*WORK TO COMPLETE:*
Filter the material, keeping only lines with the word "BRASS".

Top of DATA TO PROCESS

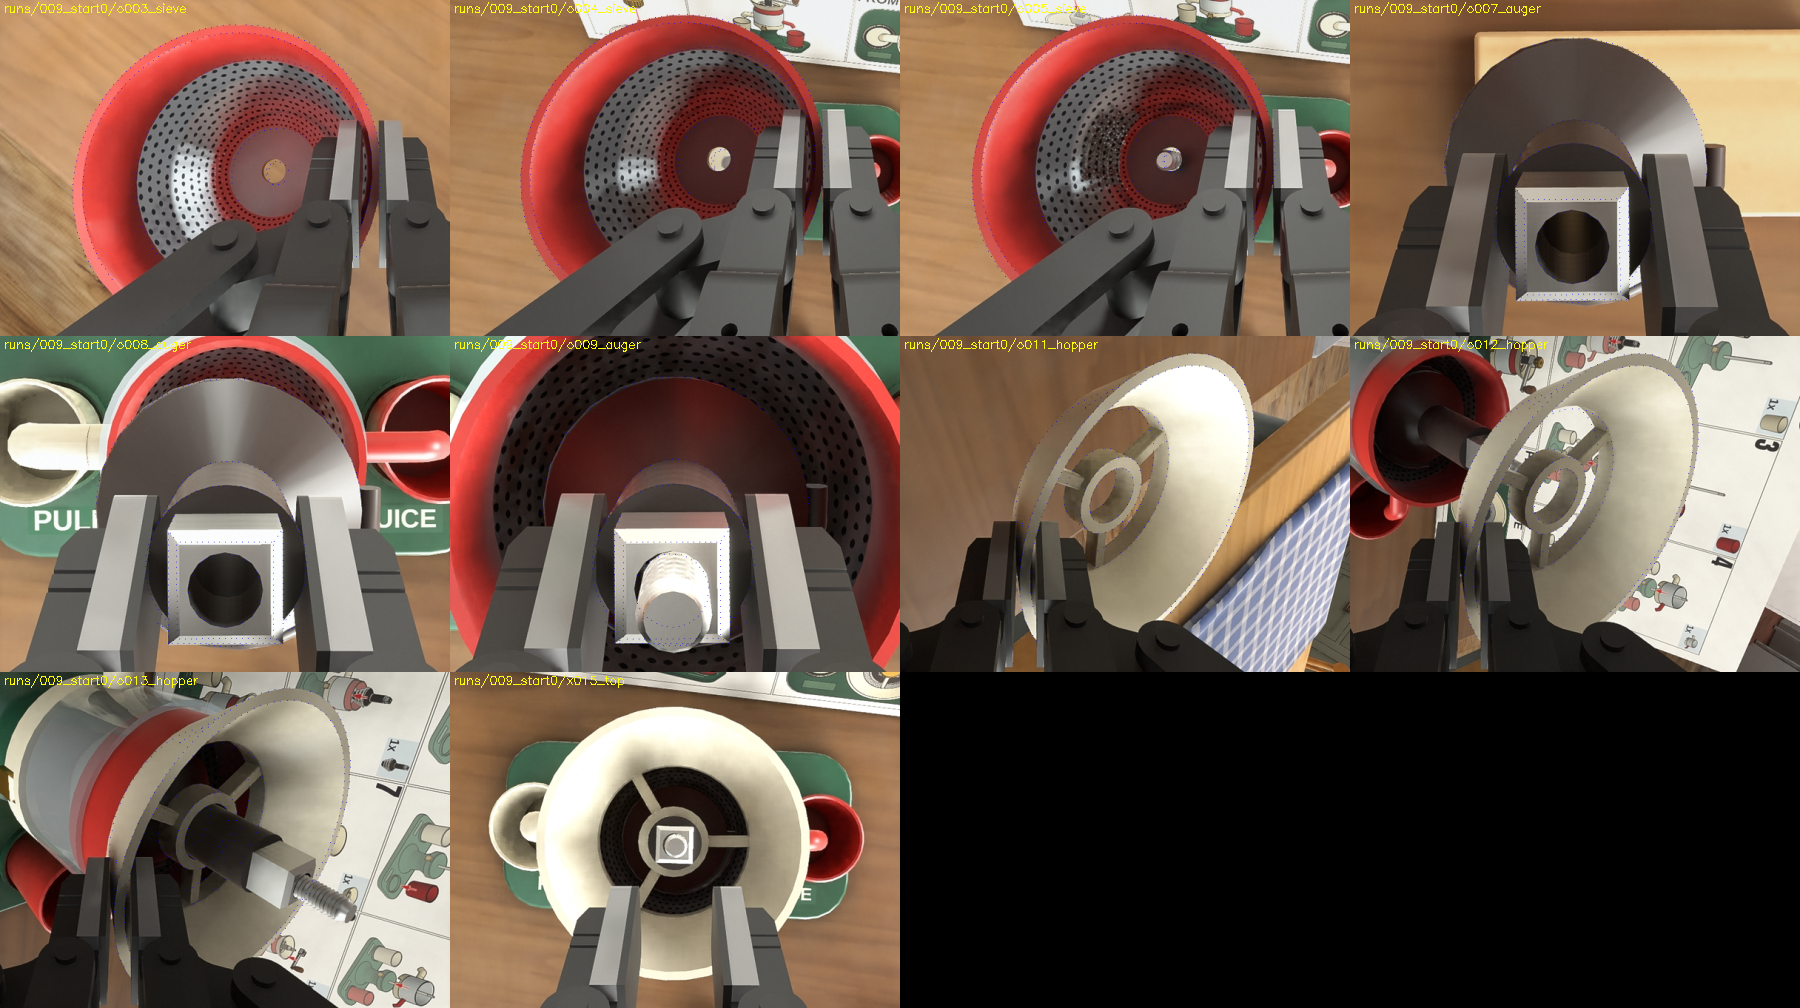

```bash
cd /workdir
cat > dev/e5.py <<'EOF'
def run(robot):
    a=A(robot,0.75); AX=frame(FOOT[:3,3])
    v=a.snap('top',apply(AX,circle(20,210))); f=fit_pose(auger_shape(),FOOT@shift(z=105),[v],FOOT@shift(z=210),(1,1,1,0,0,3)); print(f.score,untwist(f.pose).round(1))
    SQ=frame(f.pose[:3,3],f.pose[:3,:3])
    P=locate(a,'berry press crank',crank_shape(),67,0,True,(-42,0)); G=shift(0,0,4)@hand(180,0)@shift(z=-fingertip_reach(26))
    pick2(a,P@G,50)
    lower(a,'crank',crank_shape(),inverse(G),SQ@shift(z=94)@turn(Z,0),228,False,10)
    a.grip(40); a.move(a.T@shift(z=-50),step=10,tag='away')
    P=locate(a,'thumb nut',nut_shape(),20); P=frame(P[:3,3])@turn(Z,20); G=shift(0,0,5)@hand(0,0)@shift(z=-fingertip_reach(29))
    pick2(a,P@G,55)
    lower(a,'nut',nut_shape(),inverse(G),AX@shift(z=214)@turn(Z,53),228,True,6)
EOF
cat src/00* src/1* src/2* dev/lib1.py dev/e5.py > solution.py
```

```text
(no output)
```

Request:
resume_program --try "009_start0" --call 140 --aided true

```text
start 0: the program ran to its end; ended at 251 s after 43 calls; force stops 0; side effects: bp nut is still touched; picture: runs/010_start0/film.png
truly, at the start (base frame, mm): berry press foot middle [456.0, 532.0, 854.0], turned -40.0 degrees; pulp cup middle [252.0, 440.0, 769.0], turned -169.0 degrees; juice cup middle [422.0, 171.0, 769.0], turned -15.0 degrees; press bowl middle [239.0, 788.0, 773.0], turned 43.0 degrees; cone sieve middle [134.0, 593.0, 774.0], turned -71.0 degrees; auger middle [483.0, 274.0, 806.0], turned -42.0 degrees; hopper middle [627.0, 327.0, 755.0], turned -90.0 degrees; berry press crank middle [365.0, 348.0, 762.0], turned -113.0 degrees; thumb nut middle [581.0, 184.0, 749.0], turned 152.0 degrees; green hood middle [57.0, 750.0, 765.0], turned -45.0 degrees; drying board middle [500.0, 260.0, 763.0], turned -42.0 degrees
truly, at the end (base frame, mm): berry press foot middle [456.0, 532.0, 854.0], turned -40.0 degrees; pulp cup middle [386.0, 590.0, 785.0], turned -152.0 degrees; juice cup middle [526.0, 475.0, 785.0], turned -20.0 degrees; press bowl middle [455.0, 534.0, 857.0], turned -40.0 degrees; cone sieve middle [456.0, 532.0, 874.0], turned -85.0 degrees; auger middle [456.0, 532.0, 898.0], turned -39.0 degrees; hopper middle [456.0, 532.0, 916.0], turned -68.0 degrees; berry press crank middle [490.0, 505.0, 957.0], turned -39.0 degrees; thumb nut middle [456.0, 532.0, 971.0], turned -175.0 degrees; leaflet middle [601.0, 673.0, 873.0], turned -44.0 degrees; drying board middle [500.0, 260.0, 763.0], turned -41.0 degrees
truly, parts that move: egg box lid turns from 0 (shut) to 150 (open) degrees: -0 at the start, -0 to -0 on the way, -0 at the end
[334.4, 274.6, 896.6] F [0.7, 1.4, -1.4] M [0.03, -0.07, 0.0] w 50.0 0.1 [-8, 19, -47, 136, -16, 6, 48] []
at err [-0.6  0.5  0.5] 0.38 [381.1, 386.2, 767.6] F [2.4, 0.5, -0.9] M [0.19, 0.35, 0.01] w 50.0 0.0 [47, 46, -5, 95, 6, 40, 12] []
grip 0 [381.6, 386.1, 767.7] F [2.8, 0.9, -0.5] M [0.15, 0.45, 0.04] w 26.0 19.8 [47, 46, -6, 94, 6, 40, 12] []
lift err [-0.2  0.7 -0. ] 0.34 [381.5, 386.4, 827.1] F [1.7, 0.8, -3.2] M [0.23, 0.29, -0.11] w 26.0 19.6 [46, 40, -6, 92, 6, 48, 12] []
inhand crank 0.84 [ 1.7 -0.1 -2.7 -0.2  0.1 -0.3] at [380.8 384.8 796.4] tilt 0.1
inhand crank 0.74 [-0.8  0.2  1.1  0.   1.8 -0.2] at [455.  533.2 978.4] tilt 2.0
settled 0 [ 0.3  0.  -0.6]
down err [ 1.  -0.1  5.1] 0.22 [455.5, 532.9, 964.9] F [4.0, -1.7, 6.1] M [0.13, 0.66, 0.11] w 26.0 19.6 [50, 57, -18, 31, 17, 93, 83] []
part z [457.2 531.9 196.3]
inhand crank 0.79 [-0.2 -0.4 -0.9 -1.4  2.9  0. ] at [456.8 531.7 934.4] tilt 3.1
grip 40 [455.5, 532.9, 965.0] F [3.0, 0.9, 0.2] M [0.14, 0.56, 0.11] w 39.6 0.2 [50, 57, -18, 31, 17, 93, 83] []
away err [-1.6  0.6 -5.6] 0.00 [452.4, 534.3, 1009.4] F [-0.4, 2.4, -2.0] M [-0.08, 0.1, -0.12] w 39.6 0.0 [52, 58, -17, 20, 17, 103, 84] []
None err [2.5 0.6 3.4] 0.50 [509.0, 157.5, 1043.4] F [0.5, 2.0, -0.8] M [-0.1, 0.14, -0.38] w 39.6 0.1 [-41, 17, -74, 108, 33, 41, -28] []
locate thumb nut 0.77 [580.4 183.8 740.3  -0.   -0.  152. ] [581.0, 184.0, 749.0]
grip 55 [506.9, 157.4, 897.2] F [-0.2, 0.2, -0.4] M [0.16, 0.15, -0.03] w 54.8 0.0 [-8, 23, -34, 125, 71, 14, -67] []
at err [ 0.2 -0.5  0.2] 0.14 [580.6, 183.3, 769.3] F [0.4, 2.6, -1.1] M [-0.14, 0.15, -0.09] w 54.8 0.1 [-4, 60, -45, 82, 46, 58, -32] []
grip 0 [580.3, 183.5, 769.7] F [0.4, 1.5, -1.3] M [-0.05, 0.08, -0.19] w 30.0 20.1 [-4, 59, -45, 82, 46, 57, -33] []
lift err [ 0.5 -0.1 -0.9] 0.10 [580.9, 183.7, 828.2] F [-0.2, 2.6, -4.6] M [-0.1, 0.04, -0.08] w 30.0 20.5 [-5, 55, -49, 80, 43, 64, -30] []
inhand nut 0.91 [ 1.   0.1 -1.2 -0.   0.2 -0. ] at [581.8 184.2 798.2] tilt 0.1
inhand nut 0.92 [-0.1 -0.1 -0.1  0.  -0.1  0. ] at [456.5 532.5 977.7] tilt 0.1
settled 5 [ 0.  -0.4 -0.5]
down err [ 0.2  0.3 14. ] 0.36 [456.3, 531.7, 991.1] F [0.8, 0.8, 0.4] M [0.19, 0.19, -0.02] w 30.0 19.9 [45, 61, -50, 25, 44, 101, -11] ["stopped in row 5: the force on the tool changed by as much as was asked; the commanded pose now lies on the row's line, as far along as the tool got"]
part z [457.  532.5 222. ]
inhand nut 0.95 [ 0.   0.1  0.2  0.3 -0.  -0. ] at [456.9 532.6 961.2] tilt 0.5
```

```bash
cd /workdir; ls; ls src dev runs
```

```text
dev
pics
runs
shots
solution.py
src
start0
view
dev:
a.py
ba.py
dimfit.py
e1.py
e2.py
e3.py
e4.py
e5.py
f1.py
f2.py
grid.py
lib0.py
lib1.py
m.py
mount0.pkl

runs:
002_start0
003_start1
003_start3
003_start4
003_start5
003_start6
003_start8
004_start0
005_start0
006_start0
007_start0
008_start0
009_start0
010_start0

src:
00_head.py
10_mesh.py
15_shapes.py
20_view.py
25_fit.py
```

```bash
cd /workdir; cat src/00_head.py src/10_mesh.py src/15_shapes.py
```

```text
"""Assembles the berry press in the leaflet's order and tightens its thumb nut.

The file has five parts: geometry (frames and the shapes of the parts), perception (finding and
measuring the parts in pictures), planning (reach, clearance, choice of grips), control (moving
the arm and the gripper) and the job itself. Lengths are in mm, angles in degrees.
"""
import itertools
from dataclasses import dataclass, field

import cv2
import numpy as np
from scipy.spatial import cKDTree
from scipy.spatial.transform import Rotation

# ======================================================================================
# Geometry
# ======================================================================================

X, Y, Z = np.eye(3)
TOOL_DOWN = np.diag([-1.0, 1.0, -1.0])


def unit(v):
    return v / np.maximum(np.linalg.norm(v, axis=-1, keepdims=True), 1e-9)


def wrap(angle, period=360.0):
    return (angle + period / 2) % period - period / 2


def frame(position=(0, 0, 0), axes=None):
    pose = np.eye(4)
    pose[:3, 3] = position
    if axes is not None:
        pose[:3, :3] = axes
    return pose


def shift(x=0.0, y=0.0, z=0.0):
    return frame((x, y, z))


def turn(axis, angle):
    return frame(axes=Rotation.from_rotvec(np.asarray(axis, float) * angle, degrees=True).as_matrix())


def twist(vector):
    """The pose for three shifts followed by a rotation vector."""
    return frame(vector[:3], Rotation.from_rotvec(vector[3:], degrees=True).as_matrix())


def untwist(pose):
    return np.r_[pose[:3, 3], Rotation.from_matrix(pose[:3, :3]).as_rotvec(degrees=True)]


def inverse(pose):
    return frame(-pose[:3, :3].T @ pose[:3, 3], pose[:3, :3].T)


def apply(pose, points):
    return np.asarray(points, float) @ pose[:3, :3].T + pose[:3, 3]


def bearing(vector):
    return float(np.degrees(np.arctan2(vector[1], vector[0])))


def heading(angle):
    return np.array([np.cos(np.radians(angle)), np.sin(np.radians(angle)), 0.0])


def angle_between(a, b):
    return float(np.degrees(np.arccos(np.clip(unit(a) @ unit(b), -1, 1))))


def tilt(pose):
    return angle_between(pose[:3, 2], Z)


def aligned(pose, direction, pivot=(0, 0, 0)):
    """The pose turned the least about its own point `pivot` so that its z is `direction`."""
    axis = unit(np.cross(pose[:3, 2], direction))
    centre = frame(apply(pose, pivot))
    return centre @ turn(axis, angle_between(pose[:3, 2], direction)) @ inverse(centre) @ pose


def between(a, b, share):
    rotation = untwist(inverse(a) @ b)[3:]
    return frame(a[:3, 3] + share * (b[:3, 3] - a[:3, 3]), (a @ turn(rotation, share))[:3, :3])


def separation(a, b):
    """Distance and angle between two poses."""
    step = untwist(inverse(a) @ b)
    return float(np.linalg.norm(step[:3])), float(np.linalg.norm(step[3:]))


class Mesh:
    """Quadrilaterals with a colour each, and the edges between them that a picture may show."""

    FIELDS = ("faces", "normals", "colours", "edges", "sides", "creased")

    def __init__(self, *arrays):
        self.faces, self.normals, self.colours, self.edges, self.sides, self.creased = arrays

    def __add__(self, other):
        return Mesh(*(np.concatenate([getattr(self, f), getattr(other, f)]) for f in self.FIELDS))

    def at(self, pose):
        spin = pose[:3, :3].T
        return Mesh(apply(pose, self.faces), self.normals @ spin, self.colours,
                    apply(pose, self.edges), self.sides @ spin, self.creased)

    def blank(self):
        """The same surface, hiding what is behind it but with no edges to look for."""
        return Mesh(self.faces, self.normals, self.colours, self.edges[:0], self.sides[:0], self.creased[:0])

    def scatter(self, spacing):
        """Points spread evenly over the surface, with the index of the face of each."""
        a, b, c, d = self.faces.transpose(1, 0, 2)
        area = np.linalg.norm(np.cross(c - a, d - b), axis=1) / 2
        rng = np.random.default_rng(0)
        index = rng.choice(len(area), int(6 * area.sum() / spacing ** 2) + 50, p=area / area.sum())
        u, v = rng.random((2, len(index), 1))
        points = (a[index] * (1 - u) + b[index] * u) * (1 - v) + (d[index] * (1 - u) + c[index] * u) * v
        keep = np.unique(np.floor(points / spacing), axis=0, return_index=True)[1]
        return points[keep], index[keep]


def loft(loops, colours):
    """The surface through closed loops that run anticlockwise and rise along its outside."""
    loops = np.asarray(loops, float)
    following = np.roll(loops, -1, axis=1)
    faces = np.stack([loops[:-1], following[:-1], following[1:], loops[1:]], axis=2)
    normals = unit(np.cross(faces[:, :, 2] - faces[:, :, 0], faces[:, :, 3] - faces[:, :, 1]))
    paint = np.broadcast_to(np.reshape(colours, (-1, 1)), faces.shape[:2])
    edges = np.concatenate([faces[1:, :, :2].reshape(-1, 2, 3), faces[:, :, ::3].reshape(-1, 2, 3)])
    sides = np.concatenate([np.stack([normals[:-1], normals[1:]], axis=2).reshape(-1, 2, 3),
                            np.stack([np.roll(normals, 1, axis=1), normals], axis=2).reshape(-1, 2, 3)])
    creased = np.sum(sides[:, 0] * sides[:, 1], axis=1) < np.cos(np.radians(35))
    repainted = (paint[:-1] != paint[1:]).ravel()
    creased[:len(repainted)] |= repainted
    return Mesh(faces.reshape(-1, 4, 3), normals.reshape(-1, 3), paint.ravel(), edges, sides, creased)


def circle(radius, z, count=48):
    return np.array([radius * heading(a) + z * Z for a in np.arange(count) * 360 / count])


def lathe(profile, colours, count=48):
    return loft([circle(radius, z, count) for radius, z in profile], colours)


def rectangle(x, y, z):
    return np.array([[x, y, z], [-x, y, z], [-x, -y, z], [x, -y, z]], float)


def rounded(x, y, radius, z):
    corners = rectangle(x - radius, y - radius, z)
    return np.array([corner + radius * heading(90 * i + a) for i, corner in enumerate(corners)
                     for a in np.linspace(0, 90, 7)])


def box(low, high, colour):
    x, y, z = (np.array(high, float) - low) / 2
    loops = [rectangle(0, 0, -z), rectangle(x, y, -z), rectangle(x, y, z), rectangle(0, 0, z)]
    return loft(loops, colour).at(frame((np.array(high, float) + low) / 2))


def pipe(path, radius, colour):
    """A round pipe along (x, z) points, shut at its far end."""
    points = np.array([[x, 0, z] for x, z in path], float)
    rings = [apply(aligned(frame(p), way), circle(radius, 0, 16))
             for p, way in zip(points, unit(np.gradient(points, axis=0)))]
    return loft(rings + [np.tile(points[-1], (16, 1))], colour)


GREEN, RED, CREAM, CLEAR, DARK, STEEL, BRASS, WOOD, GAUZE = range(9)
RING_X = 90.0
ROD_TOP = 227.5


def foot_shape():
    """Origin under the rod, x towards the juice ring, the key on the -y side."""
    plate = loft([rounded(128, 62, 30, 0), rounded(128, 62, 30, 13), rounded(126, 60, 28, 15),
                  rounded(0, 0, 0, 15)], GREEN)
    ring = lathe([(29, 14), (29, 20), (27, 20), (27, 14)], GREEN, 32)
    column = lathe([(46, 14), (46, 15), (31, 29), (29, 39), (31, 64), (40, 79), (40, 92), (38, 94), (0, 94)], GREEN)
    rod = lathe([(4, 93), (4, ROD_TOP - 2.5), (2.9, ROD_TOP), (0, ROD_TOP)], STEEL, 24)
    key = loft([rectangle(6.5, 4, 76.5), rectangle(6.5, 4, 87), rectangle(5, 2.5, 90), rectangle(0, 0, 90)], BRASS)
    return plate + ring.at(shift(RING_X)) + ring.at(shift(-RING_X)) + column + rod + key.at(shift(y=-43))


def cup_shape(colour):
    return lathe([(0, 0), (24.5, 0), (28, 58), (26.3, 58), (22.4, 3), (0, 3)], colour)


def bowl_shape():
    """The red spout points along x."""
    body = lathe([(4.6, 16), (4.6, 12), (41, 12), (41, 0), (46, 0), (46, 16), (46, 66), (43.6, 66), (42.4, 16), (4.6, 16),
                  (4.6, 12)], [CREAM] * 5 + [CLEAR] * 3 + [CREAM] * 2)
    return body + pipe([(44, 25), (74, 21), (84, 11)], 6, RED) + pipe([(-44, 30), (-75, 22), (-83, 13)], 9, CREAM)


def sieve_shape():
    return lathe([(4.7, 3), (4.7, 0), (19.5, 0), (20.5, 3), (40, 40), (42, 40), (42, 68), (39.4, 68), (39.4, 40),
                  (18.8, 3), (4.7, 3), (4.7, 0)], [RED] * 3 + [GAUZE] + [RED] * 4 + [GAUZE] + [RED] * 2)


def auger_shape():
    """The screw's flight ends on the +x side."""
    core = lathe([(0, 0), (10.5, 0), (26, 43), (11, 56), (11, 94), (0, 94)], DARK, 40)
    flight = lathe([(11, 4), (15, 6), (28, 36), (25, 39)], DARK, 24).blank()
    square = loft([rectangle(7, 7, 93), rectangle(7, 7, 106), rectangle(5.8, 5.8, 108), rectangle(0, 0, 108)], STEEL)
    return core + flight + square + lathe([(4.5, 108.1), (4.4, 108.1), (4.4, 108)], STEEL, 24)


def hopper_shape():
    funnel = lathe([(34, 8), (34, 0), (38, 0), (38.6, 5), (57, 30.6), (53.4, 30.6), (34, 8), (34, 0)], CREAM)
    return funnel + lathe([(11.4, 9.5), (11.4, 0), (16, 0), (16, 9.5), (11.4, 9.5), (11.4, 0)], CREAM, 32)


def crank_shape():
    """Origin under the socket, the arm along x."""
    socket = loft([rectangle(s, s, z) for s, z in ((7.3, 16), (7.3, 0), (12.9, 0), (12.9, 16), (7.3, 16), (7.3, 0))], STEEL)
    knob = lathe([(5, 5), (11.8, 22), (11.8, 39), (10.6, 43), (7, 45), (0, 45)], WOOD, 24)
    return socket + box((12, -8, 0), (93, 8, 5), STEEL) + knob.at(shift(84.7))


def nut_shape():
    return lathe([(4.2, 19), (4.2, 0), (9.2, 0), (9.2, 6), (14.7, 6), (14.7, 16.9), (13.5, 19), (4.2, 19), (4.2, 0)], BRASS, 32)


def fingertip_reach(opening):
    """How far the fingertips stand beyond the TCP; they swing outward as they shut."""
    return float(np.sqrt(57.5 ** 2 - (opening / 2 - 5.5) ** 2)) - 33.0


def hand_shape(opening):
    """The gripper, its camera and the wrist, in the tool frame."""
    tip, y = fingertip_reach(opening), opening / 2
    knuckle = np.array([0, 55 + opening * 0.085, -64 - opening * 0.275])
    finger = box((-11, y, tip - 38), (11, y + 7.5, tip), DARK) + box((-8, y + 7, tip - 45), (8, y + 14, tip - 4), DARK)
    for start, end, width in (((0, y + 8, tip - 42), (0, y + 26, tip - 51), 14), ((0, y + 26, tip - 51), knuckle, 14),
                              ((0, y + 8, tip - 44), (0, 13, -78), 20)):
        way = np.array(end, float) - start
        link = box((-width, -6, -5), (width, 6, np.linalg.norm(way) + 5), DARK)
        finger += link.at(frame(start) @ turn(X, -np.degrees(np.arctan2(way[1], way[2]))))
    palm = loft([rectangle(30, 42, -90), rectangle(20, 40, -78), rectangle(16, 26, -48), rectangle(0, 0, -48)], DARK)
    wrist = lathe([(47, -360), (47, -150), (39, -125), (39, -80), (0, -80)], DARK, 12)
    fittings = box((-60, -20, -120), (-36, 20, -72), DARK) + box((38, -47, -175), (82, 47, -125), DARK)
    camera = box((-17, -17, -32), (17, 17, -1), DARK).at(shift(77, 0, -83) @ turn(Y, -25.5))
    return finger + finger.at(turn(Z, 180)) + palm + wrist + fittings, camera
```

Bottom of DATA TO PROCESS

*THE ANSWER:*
GREEN, RED, CREAM, CLEAR, DARK, STEEL, BRASS, WOOD, GAUZE = range(9)
    key = loft([rectangle(6.5, 4, 76.5), rectangle(6.5, 4, 87), rectangle(5, 2.5, 90), rectangle(0, 0, 90)], BRASS)
    return lathe([(4.2, 19), (4.2, 0), (9.2, 0), (9.2, 6), (14.7, 6), (14.7, 16.9), (13.5, 19), (4.2, 19), (4.2, 0)], BRASS, 32)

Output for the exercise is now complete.